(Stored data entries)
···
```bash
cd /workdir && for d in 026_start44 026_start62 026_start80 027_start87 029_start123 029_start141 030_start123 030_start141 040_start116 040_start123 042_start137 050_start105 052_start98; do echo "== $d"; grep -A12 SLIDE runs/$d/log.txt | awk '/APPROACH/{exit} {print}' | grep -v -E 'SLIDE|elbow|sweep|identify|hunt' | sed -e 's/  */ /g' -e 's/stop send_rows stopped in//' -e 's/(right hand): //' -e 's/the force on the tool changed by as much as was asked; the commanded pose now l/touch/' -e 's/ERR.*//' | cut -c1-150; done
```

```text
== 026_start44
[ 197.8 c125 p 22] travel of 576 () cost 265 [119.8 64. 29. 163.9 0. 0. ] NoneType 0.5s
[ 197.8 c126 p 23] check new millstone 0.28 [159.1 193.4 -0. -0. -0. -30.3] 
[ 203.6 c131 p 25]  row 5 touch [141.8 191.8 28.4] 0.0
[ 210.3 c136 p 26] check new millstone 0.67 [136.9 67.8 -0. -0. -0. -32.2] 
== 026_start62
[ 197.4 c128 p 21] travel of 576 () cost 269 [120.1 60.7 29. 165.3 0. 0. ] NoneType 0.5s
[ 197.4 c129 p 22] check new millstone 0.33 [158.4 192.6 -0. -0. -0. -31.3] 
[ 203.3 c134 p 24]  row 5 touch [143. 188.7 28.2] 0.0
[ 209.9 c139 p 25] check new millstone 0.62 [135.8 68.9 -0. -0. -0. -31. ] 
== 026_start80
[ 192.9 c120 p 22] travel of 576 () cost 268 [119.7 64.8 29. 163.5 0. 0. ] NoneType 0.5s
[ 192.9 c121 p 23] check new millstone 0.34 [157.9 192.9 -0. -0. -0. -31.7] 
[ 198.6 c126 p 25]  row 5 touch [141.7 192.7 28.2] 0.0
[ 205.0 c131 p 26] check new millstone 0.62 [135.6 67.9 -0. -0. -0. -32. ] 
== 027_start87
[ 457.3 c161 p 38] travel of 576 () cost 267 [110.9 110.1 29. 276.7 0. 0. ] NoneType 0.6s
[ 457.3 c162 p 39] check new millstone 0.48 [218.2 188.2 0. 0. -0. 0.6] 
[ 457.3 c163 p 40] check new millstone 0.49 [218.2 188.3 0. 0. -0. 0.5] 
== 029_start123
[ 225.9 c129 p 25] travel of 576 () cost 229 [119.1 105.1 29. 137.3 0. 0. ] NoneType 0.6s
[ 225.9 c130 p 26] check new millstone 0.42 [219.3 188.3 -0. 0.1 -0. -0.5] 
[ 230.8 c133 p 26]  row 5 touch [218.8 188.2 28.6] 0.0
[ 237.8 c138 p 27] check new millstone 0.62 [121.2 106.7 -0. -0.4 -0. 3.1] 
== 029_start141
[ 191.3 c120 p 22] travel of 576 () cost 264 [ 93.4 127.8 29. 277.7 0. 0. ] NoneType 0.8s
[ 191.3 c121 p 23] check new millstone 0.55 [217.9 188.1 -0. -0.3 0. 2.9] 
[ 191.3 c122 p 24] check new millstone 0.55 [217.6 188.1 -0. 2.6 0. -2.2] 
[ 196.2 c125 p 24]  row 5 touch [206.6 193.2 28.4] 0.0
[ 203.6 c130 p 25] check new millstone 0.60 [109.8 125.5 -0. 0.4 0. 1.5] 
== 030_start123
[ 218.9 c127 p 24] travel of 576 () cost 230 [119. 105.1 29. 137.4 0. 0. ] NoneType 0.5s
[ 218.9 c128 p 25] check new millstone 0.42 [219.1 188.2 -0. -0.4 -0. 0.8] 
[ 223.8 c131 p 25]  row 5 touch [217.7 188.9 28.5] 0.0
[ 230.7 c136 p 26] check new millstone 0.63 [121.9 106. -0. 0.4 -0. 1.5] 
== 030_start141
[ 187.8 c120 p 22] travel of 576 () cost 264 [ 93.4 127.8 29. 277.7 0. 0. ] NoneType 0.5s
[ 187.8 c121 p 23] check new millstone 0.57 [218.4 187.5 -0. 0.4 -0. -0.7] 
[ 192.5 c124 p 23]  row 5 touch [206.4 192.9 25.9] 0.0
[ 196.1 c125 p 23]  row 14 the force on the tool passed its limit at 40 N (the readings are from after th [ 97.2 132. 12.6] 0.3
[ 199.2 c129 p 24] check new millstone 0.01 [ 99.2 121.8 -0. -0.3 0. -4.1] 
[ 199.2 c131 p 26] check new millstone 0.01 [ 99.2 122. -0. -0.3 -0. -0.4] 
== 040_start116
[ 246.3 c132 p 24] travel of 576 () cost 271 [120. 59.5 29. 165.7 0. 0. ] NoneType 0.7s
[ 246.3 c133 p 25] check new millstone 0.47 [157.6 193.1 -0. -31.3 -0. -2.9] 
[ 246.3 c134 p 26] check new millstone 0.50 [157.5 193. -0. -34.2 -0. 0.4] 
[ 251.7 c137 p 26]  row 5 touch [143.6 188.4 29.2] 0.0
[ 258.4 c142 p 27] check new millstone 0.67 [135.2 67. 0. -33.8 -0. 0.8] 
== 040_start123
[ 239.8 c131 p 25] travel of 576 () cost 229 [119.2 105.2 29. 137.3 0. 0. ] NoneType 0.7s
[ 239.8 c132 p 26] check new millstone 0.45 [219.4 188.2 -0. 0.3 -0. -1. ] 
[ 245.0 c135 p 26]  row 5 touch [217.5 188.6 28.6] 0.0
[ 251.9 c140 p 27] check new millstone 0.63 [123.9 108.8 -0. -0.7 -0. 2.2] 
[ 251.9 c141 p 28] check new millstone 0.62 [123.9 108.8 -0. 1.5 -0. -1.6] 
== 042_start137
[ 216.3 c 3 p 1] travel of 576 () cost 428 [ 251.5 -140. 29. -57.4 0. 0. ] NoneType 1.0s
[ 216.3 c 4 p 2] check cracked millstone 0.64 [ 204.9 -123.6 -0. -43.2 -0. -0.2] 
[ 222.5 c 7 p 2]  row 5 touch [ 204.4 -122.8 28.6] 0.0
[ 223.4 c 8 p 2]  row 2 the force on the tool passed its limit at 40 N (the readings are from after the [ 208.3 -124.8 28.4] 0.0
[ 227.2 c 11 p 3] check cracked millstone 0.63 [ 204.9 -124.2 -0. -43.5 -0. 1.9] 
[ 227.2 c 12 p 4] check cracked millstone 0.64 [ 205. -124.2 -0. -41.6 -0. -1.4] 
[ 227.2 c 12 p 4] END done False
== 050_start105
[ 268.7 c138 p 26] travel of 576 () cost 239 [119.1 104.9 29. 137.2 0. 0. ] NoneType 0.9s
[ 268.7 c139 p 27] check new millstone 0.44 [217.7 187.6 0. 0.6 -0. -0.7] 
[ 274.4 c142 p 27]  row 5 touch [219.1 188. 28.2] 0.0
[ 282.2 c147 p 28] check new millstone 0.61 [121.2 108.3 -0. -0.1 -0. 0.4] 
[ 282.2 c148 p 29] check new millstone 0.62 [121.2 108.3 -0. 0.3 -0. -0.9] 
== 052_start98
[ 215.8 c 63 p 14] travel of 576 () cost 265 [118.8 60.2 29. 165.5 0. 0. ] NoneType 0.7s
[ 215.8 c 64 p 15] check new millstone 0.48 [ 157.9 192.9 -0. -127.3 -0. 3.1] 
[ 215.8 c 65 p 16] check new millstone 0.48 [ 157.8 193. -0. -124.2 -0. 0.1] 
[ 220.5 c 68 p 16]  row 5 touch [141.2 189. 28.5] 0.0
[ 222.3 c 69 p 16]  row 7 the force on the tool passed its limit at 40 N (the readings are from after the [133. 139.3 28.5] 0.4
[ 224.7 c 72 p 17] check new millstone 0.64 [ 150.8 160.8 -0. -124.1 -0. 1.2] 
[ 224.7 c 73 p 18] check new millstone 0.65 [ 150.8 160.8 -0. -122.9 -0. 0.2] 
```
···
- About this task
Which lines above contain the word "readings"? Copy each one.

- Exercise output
[ 196.1 c125 p 23]  row 14 the force on the tool passed its limit at 40 N (the readings are from after th [ 97.2 132. 12.6] 0.3
[ 223.4 c 8 p 2]  row 2 the force on the tool passed its limit at 40 N (the readings are from after the [ 208.3 -124.8 28.4] 0.0
[ 222.3 c 69 p 16]  row 7 the force on the tool passed its limit at 40 N (the readings are from after the [133. 139.3 28.5] 0.4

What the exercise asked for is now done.